MEMTS: Internalizing Domain Knowledge via Parameterized Memory for Retrieval-Free Domain Adaptation of Time Series Foundation Models

TL;DR

The key component of MEMTS is a Knowledge Persistence Module (KPM), which internalizes domain-specific temporal dynamics, such as recurring seasonal patterns and trends into a compact set of learnable latent prototypes, which enables MEMTS to achieve accurate domain adaptation with constant-time inference and near-zero latency.

Abstract

While Time Series Foundation Models (TSFMs) have demonstrated exceptional performance in generalized forecasting, their performance often degrades significantly when deployed in real-world vertical domains characterized by temporal distribution shifts and domain-specific periodic structures. Current solutions are primarily constrained by two paradigms: Domain-Adaptive Pretraining (DAPT), which improves short-term domain fitting but frequently disrupts previously learned global temporal patterns due to catastrophic forgetting; and Retrieval-Augmented Generation (RAG), which incorporates external knowledge but introduces substantial retrieval overhead. This creates a severe scalability bottleneck that fails to meet the high-efficiency requirements of real-time stream processing. To break this impasse, we propose Memory for Time Series (MEMTS), a lightweight and plug-and-play method for retrieval-free domain adaptation in time series forecasting. The key component of MEMTS is a Knowledge Persistence Module (KPM), which internalizes domain-specific temporal dynamics, such as recurring seasonal patterns and trends into a compact set of learnable latent prototypes. In doing so, it transforms fragmented historical observations into continuous, parameterized knowledge representations. This paradigm shift enables MEMTS to achieve accurate domain adaptation with constant-time inference and near-zero latency, while effectively mitigating catastrophic forgetting of general temporal patterns, all without requiring any architectural modifications to the frozen TSFM backbone. Extensive experiments on multiple datasets demonstrate the SOTA performance of MEMTS.

Figures (10)

• Figure 1: Comparison of domain adaptation paradigms. (A) Domain-Adaptive Pretraining (DAPT) fine-tunes the model, leading to accurate target adaptation but suffering from catastrophic forgetting on the source domain. (B) Retrieval-Augmented Generation (RAG) relies on external retrieval, introducing a significant inference latency gap before predictions can start. (C) MEMTS (Ours) employs a plug-and-play Knowledge Persistence Module that internalizes patterns into parametric prototypes, enabling accurate adaptation with zero latency and no external storage.
• Figure 2: Overview of MEMTS: A parametric memory knowledge enhancer for time series foundation models. The framework consists of three key components: (1) Knowledge Building module that extracts and stores domain-specific patterns, (2) Knowledge Persistence Module that generates memory-enhanced representations, and (3) Adaptive Fusion module that combines base model predictions with memory-derived knowledge to produce enhanced forecasts.
• Figure 3: Architecture of the KPM model for time-series forecasting.
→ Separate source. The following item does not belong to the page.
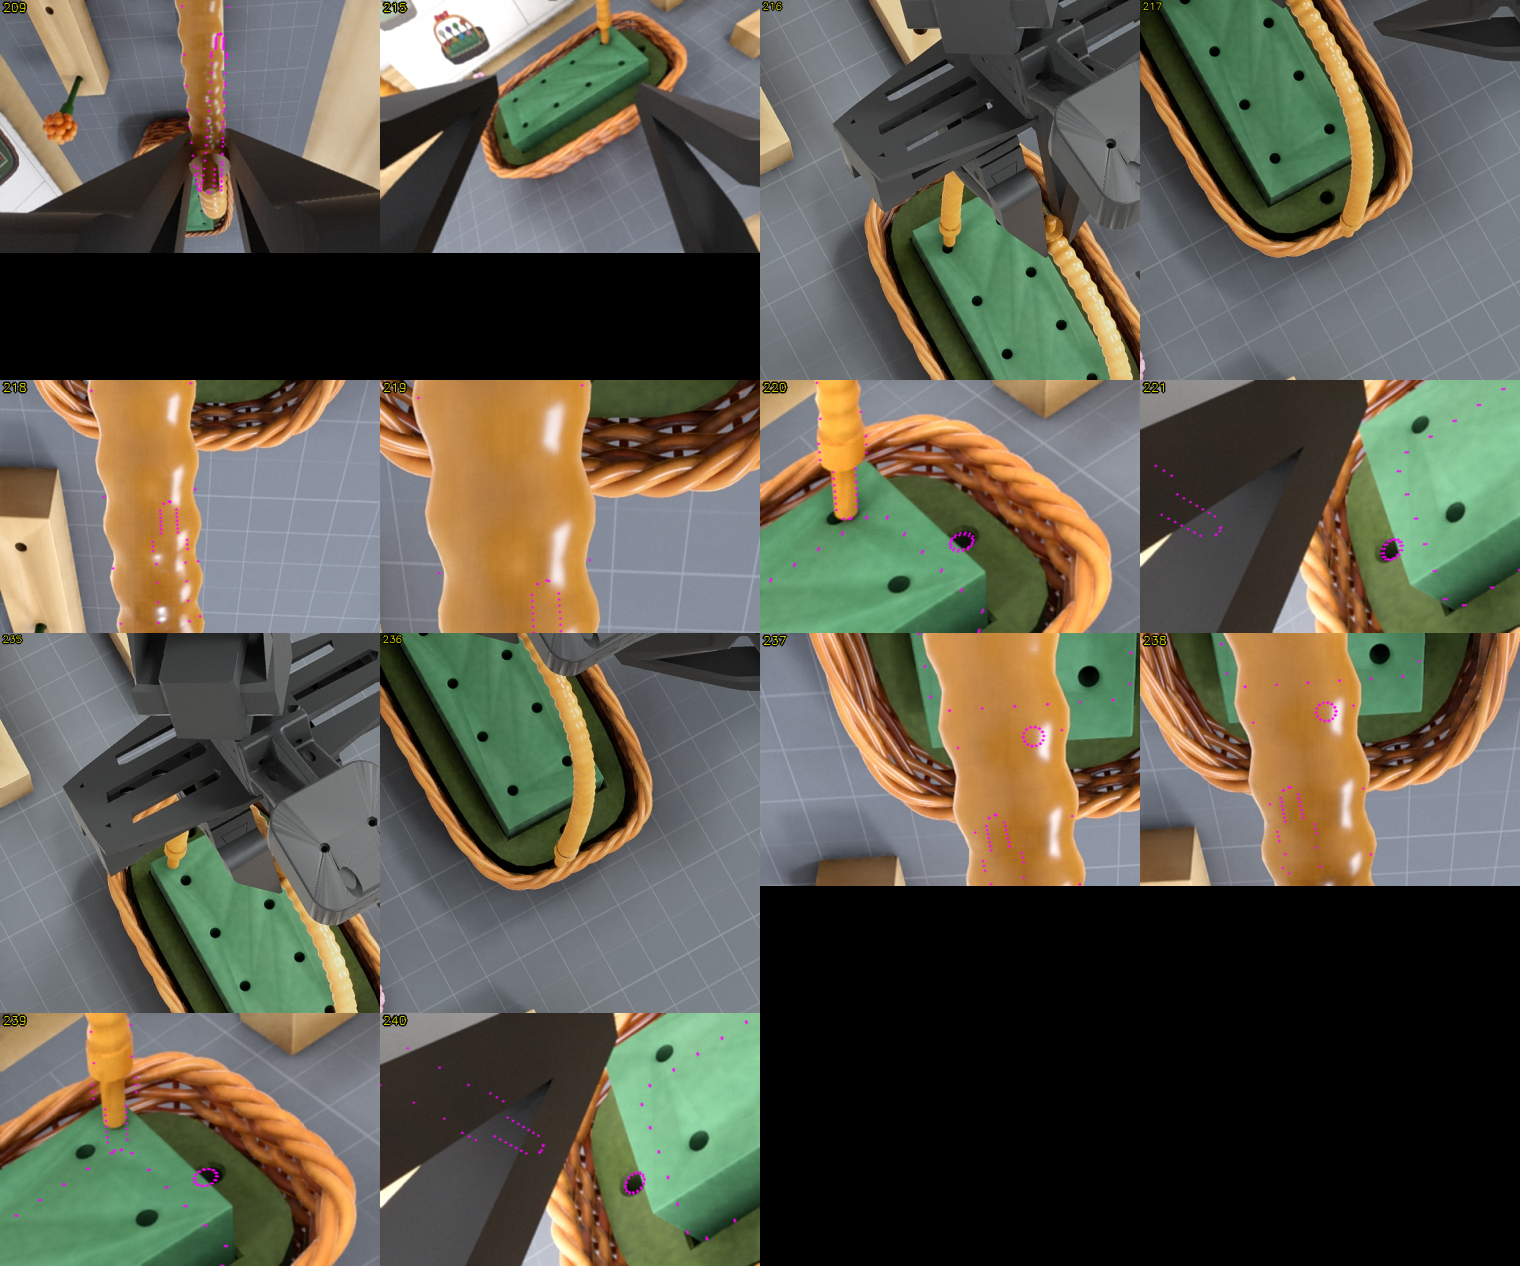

Historical inputs are encoded into a shared latent representation, which is fed into a Future-Separable Decoder with parallel decoding chunks to generate multiple independent future sequences.
• Figure 4: Ablation study on retrieval hyperparameter $k$. Subplots (A)-(E) display the Relative MSE trends across four datasets, showing consistent error reduction as $k$ increases. Subplot (F) summarizes the mean improvement percentages relative to the $k=1$ baseline. The results indicate that performance gains typically saturate around $k \in [3, 5]$, validating that a small set of retrieved prototypes is sufficient for robust adaptation.
• Figure 5: Impact of Perm Loss on foundation model performance across diverse time-series datasets. Subplots (A) through (E) show that integrating Perm Loss consistently yields lower errors compared to the MSE baseline in all tested scenarios. Subplot (F) quantifies the average improvement.